2nd problème : L’utilisation de P2P peut se faire de manière à passer en dessous des radars

Revenons quelques instants sur les cibles d’Hadopi. Hadopi cible uniquement les utilisateurs de peer to peer. Soit.

D’une part, il est tout à fait possible de sécuriser et d’anonymiser sa connexion à ce genre de service : reprenons l’exemple de la voiture qui se fait flasher à 220km/heure. Son propriétaire se retrouve grâce à sa plaque d’immatriculation. Imaginons maintenant que le propriétaire en question utilise une plaque russe ou une plaque chinoise au moment où il se fait flasher : la juridiction nationale du pays devient incompétente pour lui retirer son permis. C’est exactement ce qui peut se passer sur Internet pour contourner Hadopi : ça n’est pas votre adresse IP qui peut être affichée mais celle d’une passerelle en Russie ou en Chine.

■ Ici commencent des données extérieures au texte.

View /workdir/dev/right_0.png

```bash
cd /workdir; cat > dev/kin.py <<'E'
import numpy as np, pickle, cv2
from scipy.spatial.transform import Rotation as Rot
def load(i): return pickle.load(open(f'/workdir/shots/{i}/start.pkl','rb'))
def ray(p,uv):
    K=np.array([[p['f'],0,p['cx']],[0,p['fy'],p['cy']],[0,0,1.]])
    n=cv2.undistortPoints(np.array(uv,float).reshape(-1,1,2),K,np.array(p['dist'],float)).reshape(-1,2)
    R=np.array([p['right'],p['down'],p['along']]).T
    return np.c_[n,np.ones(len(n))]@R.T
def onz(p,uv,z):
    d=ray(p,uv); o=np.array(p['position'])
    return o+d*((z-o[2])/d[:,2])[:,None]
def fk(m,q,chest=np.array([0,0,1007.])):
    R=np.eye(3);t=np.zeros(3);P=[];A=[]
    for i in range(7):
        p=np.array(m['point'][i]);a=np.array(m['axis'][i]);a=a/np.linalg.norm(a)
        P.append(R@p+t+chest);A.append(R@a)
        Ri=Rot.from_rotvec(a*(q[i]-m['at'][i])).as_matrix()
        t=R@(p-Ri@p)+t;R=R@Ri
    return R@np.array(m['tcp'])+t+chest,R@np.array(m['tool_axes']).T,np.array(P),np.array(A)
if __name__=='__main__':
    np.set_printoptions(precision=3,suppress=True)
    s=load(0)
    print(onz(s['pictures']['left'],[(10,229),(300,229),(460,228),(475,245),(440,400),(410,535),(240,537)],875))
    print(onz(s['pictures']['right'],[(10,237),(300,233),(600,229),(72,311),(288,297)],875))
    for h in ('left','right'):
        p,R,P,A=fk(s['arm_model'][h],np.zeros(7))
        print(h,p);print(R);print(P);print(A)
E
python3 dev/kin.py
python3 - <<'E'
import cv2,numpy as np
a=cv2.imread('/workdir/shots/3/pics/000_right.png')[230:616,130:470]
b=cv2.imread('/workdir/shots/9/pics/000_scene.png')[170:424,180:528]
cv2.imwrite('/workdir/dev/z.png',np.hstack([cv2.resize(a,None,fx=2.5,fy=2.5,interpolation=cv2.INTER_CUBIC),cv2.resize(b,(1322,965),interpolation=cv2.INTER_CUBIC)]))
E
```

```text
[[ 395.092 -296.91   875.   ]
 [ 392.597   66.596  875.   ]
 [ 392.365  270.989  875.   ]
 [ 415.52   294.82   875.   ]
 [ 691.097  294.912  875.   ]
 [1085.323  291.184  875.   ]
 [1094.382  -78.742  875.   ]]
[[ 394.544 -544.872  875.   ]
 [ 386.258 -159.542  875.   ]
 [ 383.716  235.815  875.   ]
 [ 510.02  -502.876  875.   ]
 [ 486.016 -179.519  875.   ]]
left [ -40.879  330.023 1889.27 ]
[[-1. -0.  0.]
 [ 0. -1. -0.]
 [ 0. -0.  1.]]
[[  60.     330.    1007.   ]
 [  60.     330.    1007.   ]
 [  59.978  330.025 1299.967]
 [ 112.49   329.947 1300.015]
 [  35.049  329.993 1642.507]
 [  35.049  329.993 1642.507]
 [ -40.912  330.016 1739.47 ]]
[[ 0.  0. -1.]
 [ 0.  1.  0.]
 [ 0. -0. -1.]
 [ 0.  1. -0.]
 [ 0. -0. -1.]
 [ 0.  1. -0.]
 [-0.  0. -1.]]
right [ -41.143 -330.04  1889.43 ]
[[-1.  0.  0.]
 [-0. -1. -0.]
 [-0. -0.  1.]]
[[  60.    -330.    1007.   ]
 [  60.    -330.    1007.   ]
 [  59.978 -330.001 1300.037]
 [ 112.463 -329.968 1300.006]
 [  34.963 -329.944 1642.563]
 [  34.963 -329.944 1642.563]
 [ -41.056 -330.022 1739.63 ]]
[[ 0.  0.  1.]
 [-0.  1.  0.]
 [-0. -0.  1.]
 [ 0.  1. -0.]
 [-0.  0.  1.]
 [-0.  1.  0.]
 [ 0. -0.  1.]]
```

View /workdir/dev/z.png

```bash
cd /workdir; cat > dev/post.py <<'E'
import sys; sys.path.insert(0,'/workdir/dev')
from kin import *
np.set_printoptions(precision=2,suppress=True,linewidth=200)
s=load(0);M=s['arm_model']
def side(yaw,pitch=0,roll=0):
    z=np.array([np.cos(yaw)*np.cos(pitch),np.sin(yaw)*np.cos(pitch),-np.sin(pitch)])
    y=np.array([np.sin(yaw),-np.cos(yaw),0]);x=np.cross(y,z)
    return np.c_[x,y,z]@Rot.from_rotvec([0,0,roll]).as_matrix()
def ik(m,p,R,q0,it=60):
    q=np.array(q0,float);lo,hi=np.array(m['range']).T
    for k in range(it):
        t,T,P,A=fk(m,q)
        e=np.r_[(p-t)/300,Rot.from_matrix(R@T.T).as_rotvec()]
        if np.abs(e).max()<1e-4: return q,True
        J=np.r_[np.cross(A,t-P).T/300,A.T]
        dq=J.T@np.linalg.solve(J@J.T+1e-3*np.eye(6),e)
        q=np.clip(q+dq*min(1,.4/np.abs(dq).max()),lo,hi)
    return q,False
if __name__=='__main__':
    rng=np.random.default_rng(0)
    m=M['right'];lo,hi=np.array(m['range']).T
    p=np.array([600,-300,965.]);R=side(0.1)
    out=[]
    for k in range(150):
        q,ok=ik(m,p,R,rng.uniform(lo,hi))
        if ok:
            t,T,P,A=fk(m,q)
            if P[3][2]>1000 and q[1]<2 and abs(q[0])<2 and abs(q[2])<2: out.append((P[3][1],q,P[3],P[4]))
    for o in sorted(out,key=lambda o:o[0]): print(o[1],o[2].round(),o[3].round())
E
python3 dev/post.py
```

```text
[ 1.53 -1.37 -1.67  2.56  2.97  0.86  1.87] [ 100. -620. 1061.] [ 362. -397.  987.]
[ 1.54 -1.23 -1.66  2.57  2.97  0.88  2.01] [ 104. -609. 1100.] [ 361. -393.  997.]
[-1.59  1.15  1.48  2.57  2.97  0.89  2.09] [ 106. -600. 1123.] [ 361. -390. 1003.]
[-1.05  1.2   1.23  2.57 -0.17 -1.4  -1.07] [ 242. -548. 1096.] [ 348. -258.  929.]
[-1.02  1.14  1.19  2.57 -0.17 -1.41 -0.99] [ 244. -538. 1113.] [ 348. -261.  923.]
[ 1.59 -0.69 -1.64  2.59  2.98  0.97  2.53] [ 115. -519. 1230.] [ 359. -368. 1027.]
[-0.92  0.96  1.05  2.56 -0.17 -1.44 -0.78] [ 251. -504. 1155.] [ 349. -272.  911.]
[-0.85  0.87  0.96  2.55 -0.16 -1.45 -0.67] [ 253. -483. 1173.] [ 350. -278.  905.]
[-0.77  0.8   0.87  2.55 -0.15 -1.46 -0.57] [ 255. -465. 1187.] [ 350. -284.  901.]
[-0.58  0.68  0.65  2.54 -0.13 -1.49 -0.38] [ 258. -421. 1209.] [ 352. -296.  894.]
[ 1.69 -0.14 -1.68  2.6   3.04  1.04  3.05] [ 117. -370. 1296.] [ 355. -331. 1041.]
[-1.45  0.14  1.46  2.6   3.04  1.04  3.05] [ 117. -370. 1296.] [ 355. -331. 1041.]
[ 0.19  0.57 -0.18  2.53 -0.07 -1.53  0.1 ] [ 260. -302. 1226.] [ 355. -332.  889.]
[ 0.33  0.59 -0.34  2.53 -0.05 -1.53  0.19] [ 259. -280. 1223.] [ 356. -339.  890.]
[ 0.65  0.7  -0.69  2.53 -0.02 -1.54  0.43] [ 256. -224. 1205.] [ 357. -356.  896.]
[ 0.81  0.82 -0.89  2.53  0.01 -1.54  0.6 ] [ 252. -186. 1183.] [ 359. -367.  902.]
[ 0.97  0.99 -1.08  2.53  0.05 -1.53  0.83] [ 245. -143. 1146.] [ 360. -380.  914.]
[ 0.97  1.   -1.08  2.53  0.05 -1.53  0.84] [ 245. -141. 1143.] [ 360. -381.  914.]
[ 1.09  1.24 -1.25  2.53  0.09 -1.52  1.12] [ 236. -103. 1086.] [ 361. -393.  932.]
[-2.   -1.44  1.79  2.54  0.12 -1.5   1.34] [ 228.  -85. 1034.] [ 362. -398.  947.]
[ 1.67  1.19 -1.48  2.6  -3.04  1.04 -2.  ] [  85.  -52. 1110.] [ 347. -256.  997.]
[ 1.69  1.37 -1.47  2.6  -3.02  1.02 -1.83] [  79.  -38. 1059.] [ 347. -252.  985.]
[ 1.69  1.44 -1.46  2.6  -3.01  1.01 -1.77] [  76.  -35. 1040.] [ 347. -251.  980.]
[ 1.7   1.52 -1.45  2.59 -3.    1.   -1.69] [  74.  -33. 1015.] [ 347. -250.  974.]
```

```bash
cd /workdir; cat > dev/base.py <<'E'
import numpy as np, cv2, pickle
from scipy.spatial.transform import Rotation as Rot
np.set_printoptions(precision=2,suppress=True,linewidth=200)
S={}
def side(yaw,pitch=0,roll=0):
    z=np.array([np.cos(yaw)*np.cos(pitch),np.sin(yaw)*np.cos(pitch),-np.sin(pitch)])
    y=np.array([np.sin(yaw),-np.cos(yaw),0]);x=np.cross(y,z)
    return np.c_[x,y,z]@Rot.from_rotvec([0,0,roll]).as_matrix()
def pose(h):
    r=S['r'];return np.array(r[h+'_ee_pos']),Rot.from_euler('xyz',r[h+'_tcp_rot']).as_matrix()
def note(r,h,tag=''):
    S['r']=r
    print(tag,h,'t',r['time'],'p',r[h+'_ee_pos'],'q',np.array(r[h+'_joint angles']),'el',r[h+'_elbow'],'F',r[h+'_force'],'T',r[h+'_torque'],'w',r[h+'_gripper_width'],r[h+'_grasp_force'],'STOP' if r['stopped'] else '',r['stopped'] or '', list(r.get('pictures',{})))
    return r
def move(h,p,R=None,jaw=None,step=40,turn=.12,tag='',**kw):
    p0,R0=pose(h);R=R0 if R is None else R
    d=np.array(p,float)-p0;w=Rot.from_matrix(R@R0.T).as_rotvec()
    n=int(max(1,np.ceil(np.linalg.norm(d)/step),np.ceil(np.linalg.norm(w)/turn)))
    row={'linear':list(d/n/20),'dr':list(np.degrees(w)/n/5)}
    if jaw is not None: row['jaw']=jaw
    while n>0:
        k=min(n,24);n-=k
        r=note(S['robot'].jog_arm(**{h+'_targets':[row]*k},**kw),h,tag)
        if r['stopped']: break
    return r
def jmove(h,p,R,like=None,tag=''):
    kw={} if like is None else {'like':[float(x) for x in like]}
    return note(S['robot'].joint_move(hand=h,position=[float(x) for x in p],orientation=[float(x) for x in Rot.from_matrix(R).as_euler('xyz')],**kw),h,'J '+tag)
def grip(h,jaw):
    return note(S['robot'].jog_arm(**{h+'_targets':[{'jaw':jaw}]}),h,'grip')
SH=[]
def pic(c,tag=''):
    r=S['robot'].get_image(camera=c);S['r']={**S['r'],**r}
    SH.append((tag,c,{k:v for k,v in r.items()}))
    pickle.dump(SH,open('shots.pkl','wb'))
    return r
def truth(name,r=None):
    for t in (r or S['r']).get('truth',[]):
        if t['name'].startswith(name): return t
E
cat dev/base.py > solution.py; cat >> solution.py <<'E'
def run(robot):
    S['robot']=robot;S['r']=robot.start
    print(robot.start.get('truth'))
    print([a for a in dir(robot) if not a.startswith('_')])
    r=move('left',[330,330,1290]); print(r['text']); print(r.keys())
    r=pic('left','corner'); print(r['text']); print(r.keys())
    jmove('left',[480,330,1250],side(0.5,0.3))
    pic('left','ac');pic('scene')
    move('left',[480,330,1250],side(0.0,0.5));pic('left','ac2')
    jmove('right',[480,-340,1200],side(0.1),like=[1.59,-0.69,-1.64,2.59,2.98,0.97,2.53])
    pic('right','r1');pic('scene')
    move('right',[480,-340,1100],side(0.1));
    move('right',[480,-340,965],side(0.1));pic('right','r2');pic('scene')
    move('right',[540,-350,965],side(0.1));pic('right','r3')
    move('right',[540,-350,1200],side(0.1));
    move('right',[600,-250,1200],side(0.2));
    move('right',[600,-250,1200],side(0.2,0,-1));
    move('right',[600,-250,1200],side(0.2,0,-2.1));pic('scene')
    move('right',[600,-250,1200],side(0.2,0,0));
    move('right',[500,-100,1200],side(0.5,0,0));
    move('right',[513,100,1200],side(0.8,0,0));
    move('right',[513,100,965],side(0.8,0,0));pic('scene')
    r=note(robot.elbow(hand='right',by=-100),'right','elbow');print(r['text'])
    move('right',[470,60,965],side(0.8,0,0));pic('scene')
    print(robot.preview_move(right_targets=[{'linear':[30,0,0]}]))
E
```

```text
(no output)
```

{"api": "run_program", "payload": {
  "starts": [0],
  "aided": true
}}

On parle de « VPNs », ou « Virtual Private Network » – qui ont un tas d’usages tout-à-fait légaux et louables comme la sécurisation de réseaux internes d’entreprises qui ne sont pas sur le même site physiquement parlant. Avec un VPN, vous allez converser tranquillement avec un serveur ailleurs dans le monde, et ce serveur va faire office de mandataire pour vous : au lieu que ça soit vous qui fassiez les actions illégales, ce sont ces VPNs qui vont les faire pour vous, avec leur IP. La première limite d’Hadopi se pose là.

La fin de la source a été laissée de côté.